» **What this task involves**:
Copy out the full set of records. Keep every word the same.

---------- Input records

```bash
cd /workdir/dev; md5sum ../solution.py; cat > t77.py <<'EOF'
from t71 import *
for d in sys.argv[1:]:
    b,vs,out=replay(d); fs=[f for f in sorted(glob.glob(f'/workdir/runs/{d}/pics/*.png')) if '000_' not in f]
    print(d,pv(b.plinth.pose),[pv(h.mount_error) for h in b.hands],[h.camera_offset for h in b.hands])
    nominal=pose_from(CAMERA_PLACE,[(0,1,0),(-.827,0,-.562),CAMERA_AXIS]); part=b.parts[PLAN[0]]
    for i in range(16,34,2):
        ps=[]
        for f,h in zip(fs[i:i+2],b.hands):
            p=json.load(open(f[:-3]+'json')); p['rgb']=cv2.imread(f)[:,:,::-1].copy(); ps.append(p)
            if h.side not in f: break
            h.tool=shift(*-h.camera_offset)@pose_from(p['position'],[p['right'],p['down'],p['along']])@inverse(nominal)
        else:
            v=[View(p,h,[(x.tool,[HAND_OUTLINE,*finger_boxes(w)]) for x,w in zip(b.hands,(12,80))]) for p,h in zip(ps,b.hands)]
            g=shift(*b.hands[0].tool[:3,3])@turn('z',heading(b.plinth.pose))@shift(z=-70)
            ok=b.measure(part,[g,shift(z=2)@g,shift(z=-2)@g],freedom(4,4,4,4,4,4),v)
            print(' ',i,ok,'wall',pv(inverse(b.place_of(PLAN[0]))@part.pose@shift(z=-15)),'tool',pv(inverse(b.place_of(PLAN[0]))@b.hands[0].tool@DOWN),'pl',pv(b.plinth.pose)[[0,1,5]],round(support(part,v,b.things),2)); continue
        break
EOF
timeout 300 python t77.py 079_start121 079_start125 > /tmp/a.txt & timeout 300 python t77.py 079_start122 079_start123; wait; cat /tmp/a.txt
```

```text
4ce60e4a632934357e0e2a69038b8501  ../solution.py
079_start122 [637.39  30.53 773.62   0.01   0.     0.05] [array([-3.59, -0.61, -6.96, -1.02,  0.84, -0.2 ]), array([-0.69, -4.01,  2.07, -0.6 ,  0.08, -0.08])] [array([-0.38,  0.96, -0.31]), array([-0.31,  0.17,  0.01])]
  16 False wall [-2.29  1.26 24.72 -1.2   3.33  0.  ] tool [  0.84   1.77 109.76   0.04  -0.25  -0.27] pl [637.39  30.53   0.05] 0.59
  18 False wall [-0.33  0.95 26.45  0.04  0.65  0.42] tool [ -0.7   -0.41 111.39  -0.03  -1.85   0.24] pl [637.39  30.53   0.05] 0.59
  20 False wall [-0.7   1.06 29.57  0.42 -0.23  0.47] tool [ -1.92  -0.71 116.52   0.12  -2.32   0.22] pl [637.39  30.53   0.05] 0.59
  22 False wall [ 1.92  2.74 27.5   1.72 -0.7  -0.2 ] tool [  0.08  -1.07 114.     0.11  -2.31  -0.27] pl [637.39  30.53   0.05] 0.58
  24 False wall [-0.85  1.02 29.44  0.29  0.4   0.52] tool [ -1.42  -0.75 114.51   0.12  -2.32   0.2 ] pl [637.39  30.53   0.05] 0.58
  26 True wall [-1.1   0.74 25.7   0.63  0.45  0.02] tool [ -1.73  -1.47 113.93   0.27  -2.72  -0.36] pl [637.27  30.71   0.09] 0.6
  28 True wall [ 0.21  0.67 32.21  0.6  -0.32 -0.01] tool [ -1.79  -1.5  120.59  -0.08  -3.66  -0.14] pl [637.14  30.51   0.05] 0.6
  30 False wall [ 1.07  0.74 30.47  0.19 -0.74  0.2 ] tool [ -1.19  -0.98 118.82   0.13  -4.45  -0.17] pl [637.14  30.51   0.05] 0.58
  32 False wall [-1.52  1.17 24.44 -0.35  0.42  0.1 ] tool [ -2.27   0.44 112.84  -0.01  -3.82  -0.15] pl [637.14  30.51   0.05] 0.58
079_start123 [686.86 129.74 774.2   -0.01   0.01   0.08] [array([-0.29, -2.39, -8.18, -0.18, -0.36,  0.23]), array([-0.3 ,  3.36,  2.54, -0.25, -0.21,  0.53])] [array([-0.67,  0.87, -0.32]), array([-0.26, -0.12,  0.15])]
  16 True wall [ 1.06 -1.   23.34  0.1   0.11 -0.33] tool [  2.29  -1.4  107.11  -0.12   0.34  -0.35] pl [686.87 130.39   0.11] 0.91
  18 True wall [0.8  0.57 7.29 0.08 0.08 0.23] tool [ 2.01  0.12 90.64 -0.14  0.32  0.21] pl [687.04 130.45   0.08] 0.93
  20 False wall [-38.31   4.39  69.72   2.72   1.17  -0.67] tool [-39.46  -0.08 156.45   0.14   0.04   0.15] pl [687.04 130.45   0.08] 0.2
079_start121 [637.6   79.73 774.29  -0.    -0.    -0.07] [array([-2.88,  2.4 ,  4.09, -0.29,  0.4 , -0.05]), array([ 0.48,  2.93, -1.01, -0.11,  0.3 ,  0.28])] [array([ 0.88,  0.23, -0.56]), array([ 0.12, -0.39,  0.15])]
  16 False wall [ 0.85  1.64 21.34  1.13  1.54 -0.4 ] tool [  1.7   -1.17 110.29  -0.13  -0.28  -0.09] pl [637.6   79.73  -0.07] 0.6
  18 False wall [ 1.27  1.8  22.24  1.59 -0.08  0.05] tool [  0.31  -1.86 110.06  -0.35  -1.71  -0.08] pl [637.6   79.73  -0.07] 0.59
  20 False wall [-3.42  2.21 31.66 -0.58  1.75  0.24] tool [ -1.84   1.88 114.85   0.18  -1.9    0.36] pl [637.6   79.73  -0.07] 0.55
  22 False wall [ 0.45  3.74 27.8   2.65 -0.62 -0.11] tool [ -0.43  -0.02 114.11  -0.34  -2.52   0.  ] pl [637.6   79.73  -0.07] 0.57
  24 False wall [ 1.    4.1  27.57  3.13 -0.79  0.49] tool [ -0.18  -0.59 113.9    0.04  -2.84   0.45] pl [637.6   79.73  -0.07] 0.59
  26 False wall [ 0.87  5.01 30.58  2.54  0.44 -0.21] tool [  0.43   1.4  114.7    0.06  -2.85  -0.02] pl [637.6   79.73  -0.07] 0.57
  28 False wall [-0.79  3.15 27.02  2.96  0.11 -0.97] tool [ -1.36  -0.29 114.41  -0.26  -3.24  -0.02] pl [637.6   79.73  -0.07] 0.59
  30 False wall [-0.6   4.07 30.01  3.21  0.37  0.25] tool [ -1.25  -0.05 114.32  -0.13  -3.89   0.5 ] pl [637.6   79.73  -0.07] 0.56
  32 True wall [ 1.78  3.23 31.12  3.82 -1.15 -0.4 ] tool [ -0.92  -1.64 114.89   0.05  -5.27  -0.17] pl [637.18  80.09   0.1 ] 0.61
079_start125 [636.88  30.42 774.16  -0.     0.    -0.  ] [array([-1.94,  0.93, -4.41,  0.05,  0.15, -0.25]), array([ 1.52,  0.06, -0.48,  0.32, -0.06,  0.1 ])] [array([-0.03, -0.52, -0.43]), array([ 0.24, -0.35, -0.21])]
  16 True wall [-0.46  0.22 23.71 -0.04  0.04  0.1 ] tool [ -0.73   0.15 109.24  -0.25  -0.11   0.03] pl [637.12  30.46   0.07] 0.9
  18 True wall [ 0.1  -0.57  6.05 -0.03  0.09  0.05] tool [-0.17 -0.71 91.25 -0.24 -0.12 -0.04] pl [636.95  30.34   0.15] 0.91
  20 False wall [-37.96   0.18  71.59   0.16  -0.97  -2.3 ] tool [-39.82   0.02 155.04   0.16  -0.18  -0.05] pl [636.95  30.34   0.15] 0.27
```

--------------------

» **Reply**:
```bash
cd /workdir/dev; md5sum ../solution.py; cat > t77.py <<'EOF'
from t71 import *
for d in sys.argv[1:]:
    b,vs,out=replay(d); fs=[f for f in sorted(glob.glob(f'/workdir/runs/{d}/pics/*.png')) if '000_' not in f]
    print(d,pv(b.plinth.pose),[pv(h.mount_error) for h in b.hands],[h.camera_offset for h in b.hands])
    nominal=pose_from(CAMERA_PLACE,[(0,1,0),(-.827,0,-.562),CAMERA_AXIS]); part=b.parts[PLAN[0]]
    for i in range(16,34,2):
        ps=[]
        for f,h in zip(fs[i:i+2],b.hands):
            p=json.load(open(f[:-3]+'json')); p['rgb']=cv2.imread(f)[:,:,::-1].copy(); ps.append(p)
            if h.side not in f: break
            h.tool=shift(*-h.camera_offset)@pose_from(p['position'],[p['right'],p['down'],p['along']])@inverse(nominal)
        else:
            v=[View(p,h,[(x.tool,[HAND_OUTLINE,*finger_boxes(w)]) for x,w in zip(b.hands,(12,80))]) for p,h in zip(ps,b.hands)]
            g=shift(*b.hands[0].tool[:3,3])@turn('z',heading(b.plinth.pose))@shift(z=-70)
            ok=b.measure(part,[g,shift(z=2)@g,shift(z=-2)@g],freedom(4,4,4,4,4,4),v)
            print(' ',i,ok,'wall',pv(inverse(b.place_of(PLAN[0]))@part.pose@shift(z=-15)),'tool',pv(inverse(b.place_of(PLAN[0]))@b.hands[0].tool@DOWN),'pl',pv(b.plinth.pose)[[0,1,5]],round(support(part,v,b.things),2)); continue
        break
EOF
timeout 300 python t77.py 079_start121 079_start125 > /tmp/a.txt & timeout 300 python t77.py 079_start122 079_start123; wait; cat /tmp/a.txt
```

```text
4ce60e4a632934357e0e2a69038b8501  ../solution.py
079_start122 [637.39  30.53 773.62   0.01   0.     0.05] [array([-3.59, -0.61, -6.96, -1.02,  0.84, -0.2 ]), array([-0.69, -4.01,  2.07, -0.6 ,  0.08, -0.08])] [array([-0.38,  0.96, -0.31]), array([-0.31,  0.17,  0.01])]
  16 False wall [-2.29  1.26 24.72 -1.2   3.33  0.  ] tool [  0.84   1.77 109.76   0.04  -0.25  -0.27] pl [637.39  30.53   0.05] 0.59
  18 False wall [-0.33  0.95 26.45  0.04  0.65  0.42] tool [ -0.7   -0.41 111.39  -0.03  -1.85   0.24] pl [637.39  30.53   0.05] 0.59
  20 False wall [-0.7   1.06 29.57  0.42 -0.23  0.47] tool [ -1.92  -0.71 116.52   0.12  -2.32   0.22] pl [637.39  30.53   0.05] 0.59
  22 False wall [ 1.92  2.74 27.5   1.72 -0.7  -0.2 ] tool [  0.08  -1.07 114.     0.11  -2.31  -0.27] pl [637.39  30.53   0.05] 0.58
  24 False wall [-0.85  1.02 29.44  0.29  0.4   0.52] tool [ -1.42  -0.75 114.51   0.12  -2.32   0.2 ] pl [637.39  30.53   0.05] 0.58
  26 True wall [-1.1   0.74 25.7   0.63  0.45  0.02] tool [ -1.73  -1.47 113.93   0.27  -2.72  -0.36] pl [637.27  30.71   0.09] 0.6
  28 True wall [ 0.21  0.67 32.21  0.6  -0.32 -0.01] tool [ -1.79  -1.5  120.59  -0.08  -3.66  -0.14] pl [637.14  30.51   0.05] 0.6
  30 False wall [ 1.07  0.74 30.47  0.19 -0.74  0.2 ] tool [ -1.19  -0.98 118.82   0.13  -4.45  -0.17] pl [637.14  30.51   0.05] 0.58
  32 False wall [-1.52  1.17 24.44 -0.35  0.42  0.1 ] tool [ -2.27   0.44 112.84  -0.01  -3.82  -0.15] pl [637.14  30.51   0.05] 0.58
079_start123 [686.86 129.74 774.2   -0.01   0.01   0.08] [array([-0.29, -2.39, -8.18, -0.18, -0.36,  0.23]), array([-0.3 ,  3.36,  2.54, -0.25, -0.21,  0.53])] [array([-0.67,  0.87, -0.32]), array([-0.26, -0.12,  0.15])]
  16 True wall [ 1.06 -1.   23.34  0.1   0.11 -0.33] tool [  2.29  -1.4  107.11  -0.12   0.34  -0.35] pl [686.87 130.39   0.11] 0.91
  18 True wall [0.8  0.57 7.29 0.08 0.08 0.23] tool [ 2.01  0.12 90.64 -0.14  0.32  0.21] pl [687.04 130.45   0.08] 0.93
  20 False wall [-38.31   4.39  69.72   2.72   1.17  -0.67] tool [-39.46  -0.08 156.45   0.14   0.04   0.15] pl [687.04 130.45   0.08] 0.2
079_start121 [637.6   79.73 774.29  -0.    -0.    -0.07] [array([-2.88,  2.4 ,  4.09, -0.29,  0.4 , -0.05]), array([ 0.48,  2.93, -1.01, -0.11,  0.3 ,  0.28])] [array([ 0.88,  0.23, -0.56]), array([ 0.12, -0.39,  0.15])]
  16 False wall [ 0.85  1.64 21.34  1.13  1.54 -0.4 ] tool [  1.7   -1.17 110.29  -0.13  -0.28  -0.09] pl [637.6   79.73  -0.07] 0.6
  18 False wall [ 1.27  1.8  22.24  1.59 -0.08  0.05] tool [  0.31  -1.86 110.06  -0.35  -1.71  -0.08] pl [637.6   79.73  -0.07] 0.59
  20 False wall [-3.42  2.21 31.66 -0.58  1.75  0.24] tool [ -1.84   1.88 114.85   0.18  -1.9    0.36] pl [637.6   79.73  -0.07] 0.55
  22 False wall [ 0.45  3.74 27.8   2.65 -0.62 -0.11] tool [ -0.43  -0.02 114.11  -0.34  -2.52   0.  ] pl [637.6   79.73  -0.07] 0.57
  24 False wall [ 1.    4.1  27.57  3.13 -0.79  0.49] tool [ -0.18  -0.59 113.9    0.04  -2.84   0.45] pl [637.6   79.73  -0.07] 0.59
  26 False wall [ 0.87  5.01 30.58  2.54  0.44 -0.21] tool [  0.43   1.4  114.7    0.06  -2.85  -0.02] pl [637.6   79.73  -0.07] 0.57
  28 False wall [-0.79  3.15 27.02  2.96  0.11 -0.97] tool [ -1.36  -0.29 114.41  -0.26  -3.24  -0.02] pl [637.6   79.73  -0.07] 0.59
  30 False wall [-0.6   4.07 30.01  3.21  0.37  0.25] tool [ -1.25  -0.05 114.32  -0.13  -3.89   0.5 ] pl [637.6   79.73  -0.07] 0.56
  32 True wall [ 1.78  3.23 31.12  3.82 -1.15 -0.4 ] tool [ -0.92  -1.64 114.89   0.05  -5.27  -0.17] pl [637.18  80.09   0.1 ] 0.61
079_start125 [636.88  30.42 774.16  -0.     0.    -0.  ] [array([-1.94,  0.93, -4.41,  0.05,  0.15, -0.25]), array([ 1.52,  0.06, -0.48,  0.32, -0.06,  0.1 ])] [array([-0.03, -0.52, -0.43]), array([ 0.24, -0.35, -0.21])]
  16 True wall [-0.46  0.22 23.71 -0.04  0.04  0.1 ] tool [ -0.73   0.15 109.24  -0.25  -0.11   0.03] pl [637.12  30.46   0.07] 0.9
  18 True wall [ 0.1  -0.57  6.05 -0.03  0.09  0.05] tool [-0.17 -0.71 91.25 -0.24 -0.12 -0.04] pl [636.95  30.34   0.15] 0.91
  20 False wall [-37.96   0.18  71.59   0.16  -0.97  -2.3 ] tool [-39.82   0.02 155.04   0.16  -0.18  -0.05] pl [636.95  30.34   0.15] 0.27
```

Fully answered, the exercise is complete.